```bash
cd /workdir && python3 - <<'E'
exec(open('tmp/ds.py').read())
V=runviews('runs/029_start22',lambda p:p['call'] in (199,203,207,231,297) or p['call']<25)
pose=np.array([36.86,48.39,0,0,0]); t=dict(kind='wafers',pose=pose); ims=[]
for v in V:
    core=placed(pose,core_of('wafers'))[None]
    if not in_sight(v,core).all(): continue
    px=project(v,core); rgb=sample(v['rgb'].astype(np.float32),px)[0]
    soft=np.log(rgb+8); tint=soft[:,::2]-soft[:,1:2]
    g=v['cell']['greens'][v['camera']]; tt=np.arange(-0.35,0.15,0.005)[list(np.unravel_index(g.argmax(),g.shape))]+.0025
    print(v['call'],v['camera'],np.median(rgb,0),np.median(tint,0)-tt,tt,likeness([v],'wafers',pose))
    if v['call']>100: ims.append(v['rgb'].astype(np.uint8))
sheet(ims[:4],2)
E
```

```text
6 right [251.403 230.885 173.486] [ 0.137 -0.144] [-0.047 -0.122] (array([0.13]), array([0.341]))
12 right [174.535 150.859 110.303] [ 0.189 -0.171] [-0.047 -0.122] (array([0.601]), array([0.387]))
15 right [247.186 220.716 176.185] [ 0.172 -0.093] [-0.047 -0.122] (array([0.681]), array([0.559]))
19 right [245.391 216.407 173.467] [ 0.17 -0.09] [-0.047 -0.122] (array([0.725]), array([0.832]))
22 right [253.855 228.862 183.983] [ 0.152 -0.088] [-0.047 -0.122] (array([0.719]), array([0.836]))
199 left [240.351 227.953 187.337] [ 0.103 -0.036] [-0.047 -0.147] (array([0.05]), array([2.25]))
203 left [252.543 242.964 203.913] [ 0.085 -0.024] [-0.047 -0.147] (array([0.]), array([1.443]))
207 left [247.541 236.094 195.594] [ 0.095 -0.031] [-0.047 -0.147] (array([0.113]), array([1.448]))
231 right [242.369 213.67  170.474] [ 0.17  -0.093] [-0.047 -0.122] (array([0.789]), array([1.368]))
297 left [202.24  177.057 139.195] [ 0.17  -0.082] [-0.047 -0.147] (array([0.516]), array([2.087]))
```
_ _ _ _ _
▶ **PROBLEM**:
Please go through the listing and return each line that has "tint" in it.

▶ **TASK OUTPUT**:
    soft=np.log(rgb+8); tint=soft[:,::2]-soft[:,1:2]
    print(v['call'],v['camera'],np.median(rgb,0),np.median(tint,0)-tt,tt,likeness([v],'wafers',pose))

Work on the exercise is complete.